Additionally, Johnson & Johnson benefits from continuity in key leadership positions. For instance, you’ll only need the fingers on your two hands to count the number of CEOs J&J has had since its founding in 1886. Less turnover at the top leads to important growth initiatives being seen through from start to finish.

To round things out, Johnson & Johnson stock is at its cheapest valuation, relative to forward earnings, in at least a decade. Shares can be scooped up by long-term investors right now for close to 13 times forward EPS, which represents a 16% discount to its average forward earnings multiple over the last five years.

Salesforce

The third Dow Jones Industrial Average stock that makes for a no-brainer buy in June is cloud-based customer relationship management (CRM) software provider Salesforce (CRM -0.59%). CRM software helps consumer-facing businesses enhance existing customer relationships and bolster sales.

May was an eventful month for Salesforce, and not in a good way. The CRM software provider’s sales guidance missed the mark, based on Wall Street’s consensus, for the first time 18 years! The company’s Chief Operating Officer Brian Millham attributed this rare revenue miss to longer deal cycles in the latest quarter.

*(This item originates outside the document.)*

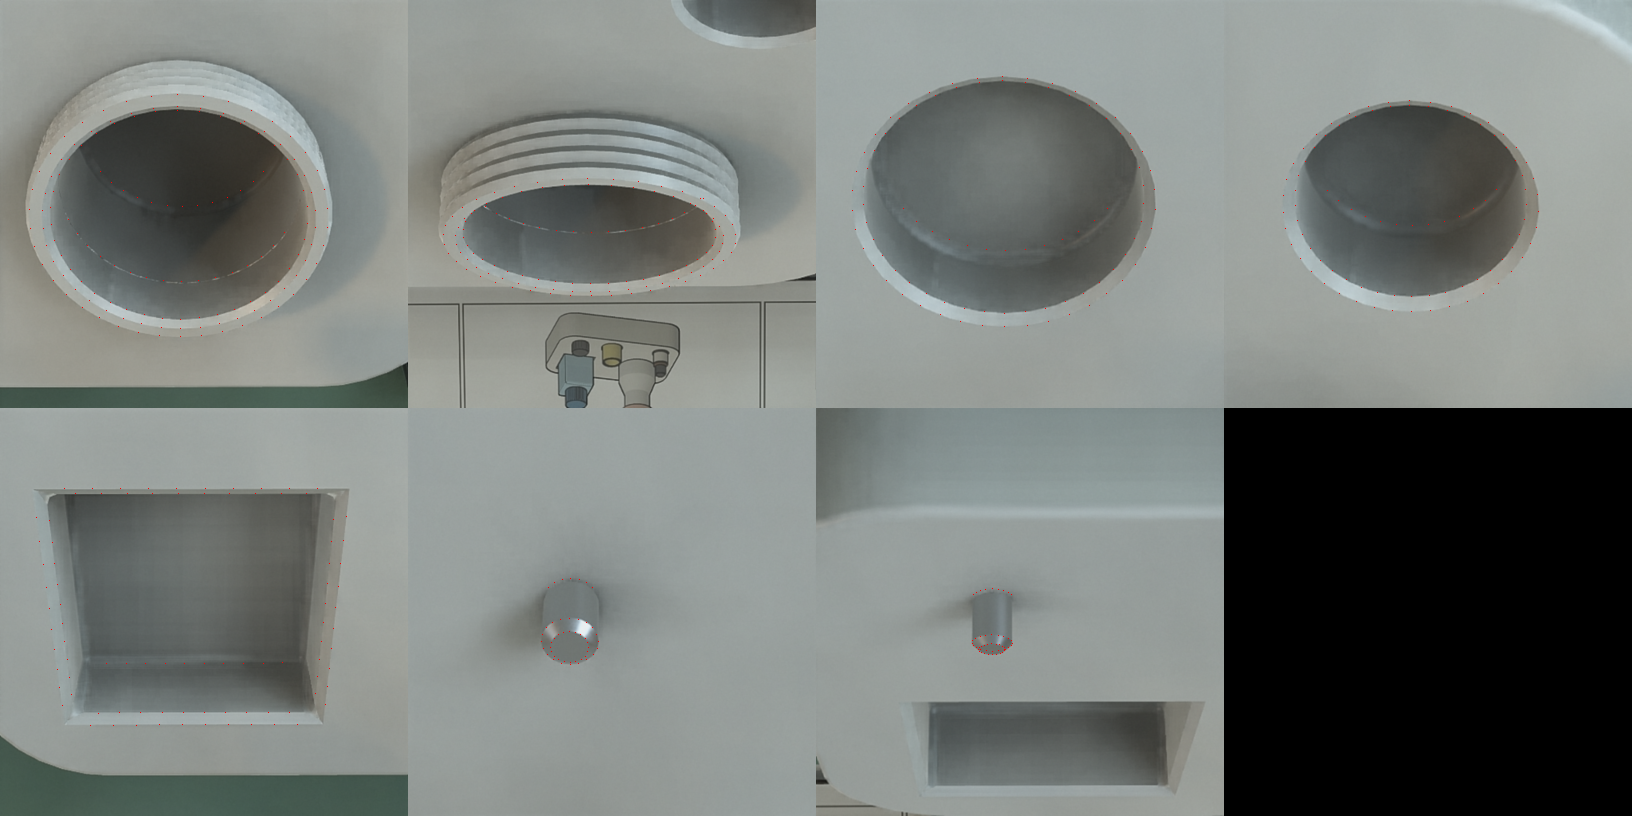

While disappointing Wall Street when the stock market is historically pricey is never a good thing, there are couple of reasons to believe that this near-term discount is quite the bargain for patient investors.

To start with the obvious, demand for CRM software solutions is slated to grow by double digits. Fortune Business Insights estimates a 12% compound annual growth rate through the end of the decade, with the global CRM market reaching $157.5 billion in annual sales. Salesforce has been the undisputed top dog in global CRM market share over the last 11 years. Based on a report by IDC, the 21.7% share Salesforce held in 2023 was more than three times greater than the No. 2 player, Microsoft (5.9% share).

Salesforce also has a knack for making bolt-on acquisitions. Some of the top deals that co-founder and CEO Marc Benioff has helped engineer are the purchases of MuleSoft, Tableau Software, and Slack Technologies. Aside from adding new sales channels, these bolt-on acquisitions broaden the company’s service ecosystem and provide lucrative cross-selling opportunities.

Don’t overlook the company’s capital-return program, either. In late February, Salesforce upped its share repurchase program by $10 billion and announced its first-ever dividend of $0.40 per quarter. For companies with steady or growing net income, buybacks can be especially helpful in lifting EPS.

Following its May swoon, shares of Salesforce are now trading at 21 times forward-year consensus earnings. This works out to a 47% discount to its average forward-year earnings multiple over the last five years. Even with a modestly reduced sales growth rate, shares of Salesforce look like a bargain for opportunistic investors.